La Changning Villa illustra in maniera magistrale questo cambiamento: costruita nel tardo XIX secolo, faceva parte della St. Mary’s Hall, una scuola fondata dalla Chiesa Episcopale degli Stati Uniti. Oggi, seppur schiacciata dal vicino shopping mall Raffles City, la sua eleganza non solamente perdura, ma si integra perfettamente con l’ambiente moderno in cui si colloca.  

In fase di progettazione del nuovo spazio, lo studio d’architettura Coordination Asia si è lasciato ispirare dall’affascinante storia e dalla location dell’edificio, un tranquillo angolo della vecchia Shanghai in una metropoli al cardiopalma. In particolare, la villa, un tempo, era collegata a una delle donne più in vista della città, la scrittrice cinese Eileen Chang, studentessa della St. Mary’s Hall nel 1937, periodo fondamentale per la città assunto come riferimento per disegnare uno spazio in grado di evocare il fascino della Vecchia Shanghai e un’epoca nota per la sua eleganza e il valore artistico.

Il team di Coordination Asia ha cercato di mantenere il legame tra le connotazioni storiche dell’edificio e la sua funzione attuale di luogo dove consumatori dinamici e alla moda possono ritrovarsi e scambiare idee. Dislocate sui due piani della proprietà, le installazioni d’arte giocano un ruolo fondamentale: opere contemporanee in neon, perfette da fotografare e condividere sui social media, dialogano armoniosamente con oggetti dal sapore più classico. Arredi in tonalità discrete conferiscono un’eleganza naturale allo spazio, mentre pareti appositamente dipinte di un audace verde petrolio spingono lo sguardo verso le grandi vetrate originali della villa. Punti luce in ottone si ripetono nelle stanze e lamelle a soffitto, di grande impatto visivo, rievocano lo splendore dell’edificio, così come i pavimenti del terrazzo, i corridoi e le stanze da bagno. 

Priorità degli architetti è stata creare un layout e un flusso che soddisfacessero le più svariate esigenze degli ospiti. Il caffè conta tre distinte entrate: una di queste si trova sotto un portico che si apre su un accogliente patio con eleganti tavoli. Indipendentemente dall’ingresso utilizzato, gli ospiti vengono diretti verso un bancone centrale dove ordinare. Ci si può accomodare, poi, sugli alti sgabelli al bancone, su lunghe e comode panche imbottite o ai tavoli del ristorante.

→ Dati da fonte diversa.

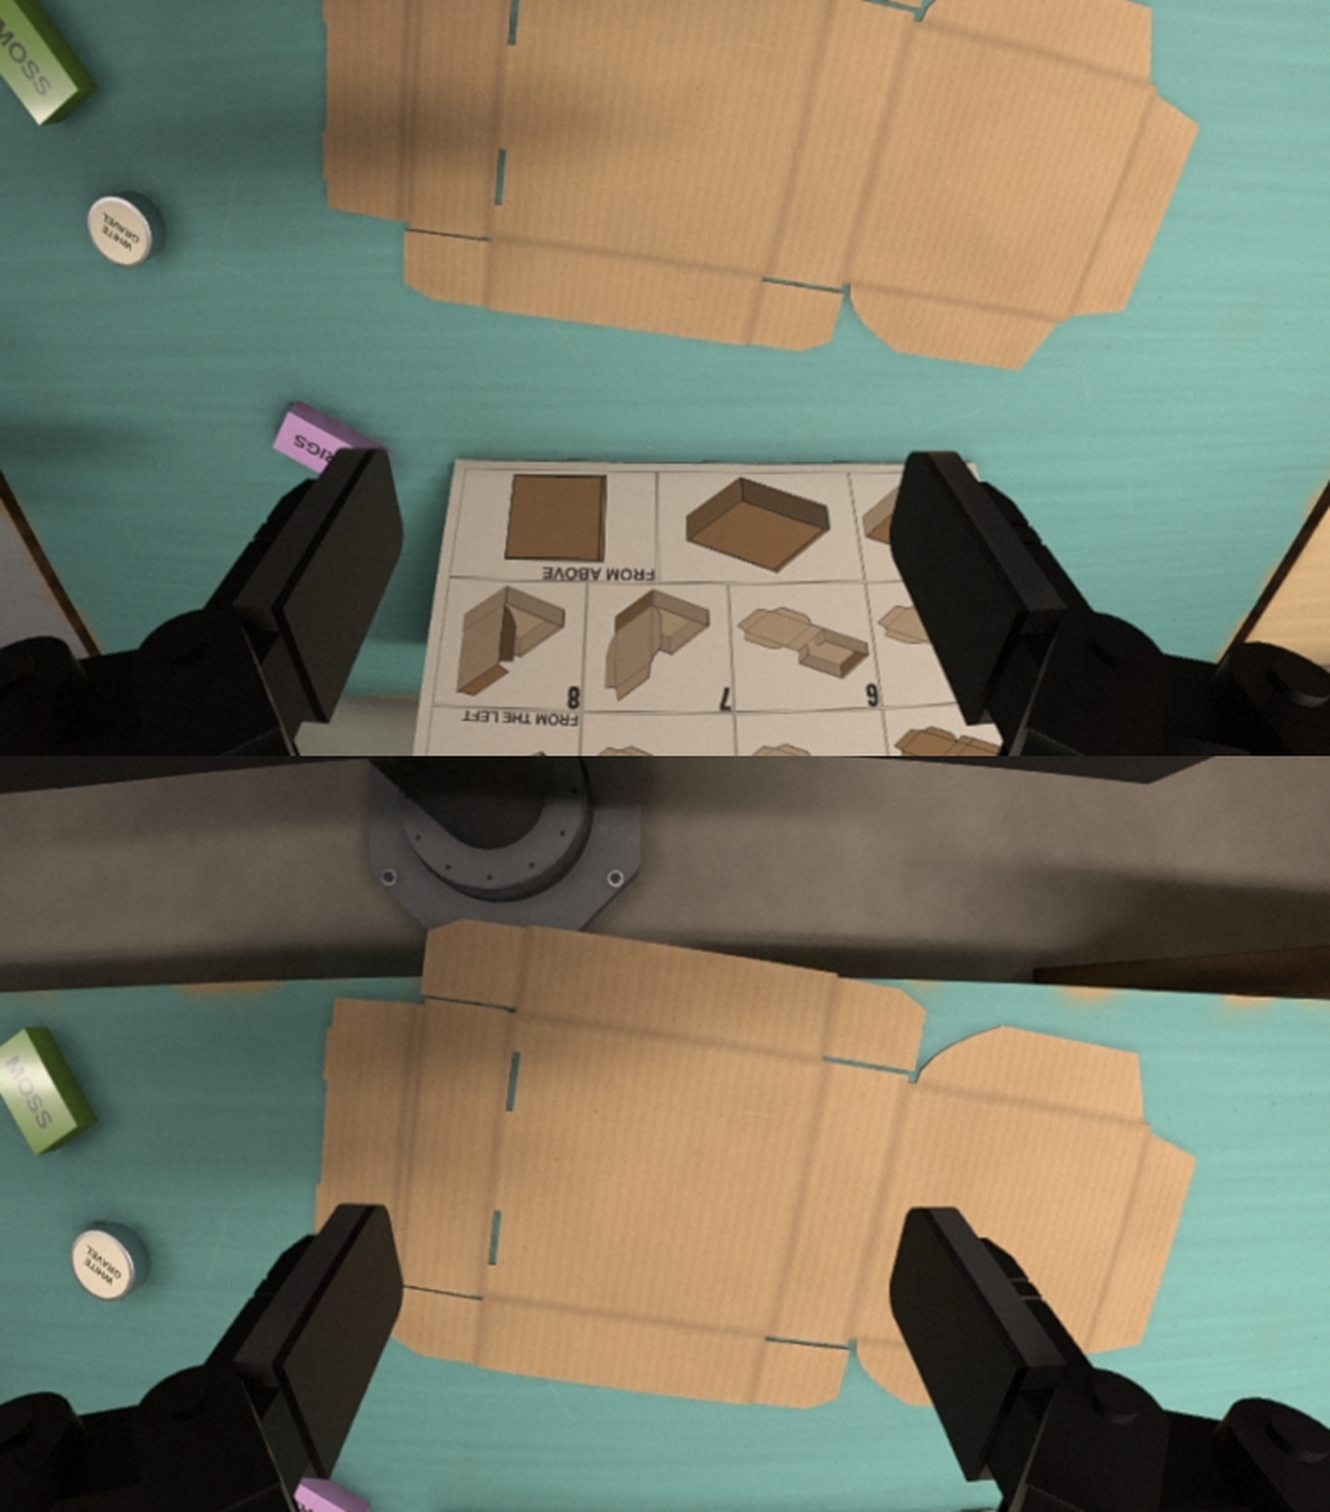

Un luogo perfetto, dunque, per rilassarsi e pranzare soli, in coppia o in gruppo e per lavorare con caffè e laptop.

Al piano terra della Gaga Changning Villa, si sono creati due spazi volutamente contrastanti: un’area caffè luminosa e alla moda e un bar sofisticato con un’atmosfera quasi malinconica come a rispecchiare le languide sere nella vecchia Shanghai. Il secondo piano è aperto e armonioso. L’originale soffitto spiovente dell’edificio è stato valorizzato e conservato, modernizzato da un’imponente installazione di bronzo che aleggia sullo spazio. Semi nascosta nell’angolo nord orientale, un’area separata per cene private, da cui gli ospiti possono osservare gli chef in azione attraverso una enorme vetrata sulla cucina, è dominata da quella nuance verde petrolio intensa così presente nello spazio al piano terra. 

Sebbene sia audace e di forte impatto, il design mantiene un dialogo pregno di significato con il passato dell’edificio, proseguendo il suo retaggio come luogo di scambio di idee tramite l’arte, il design e il colore.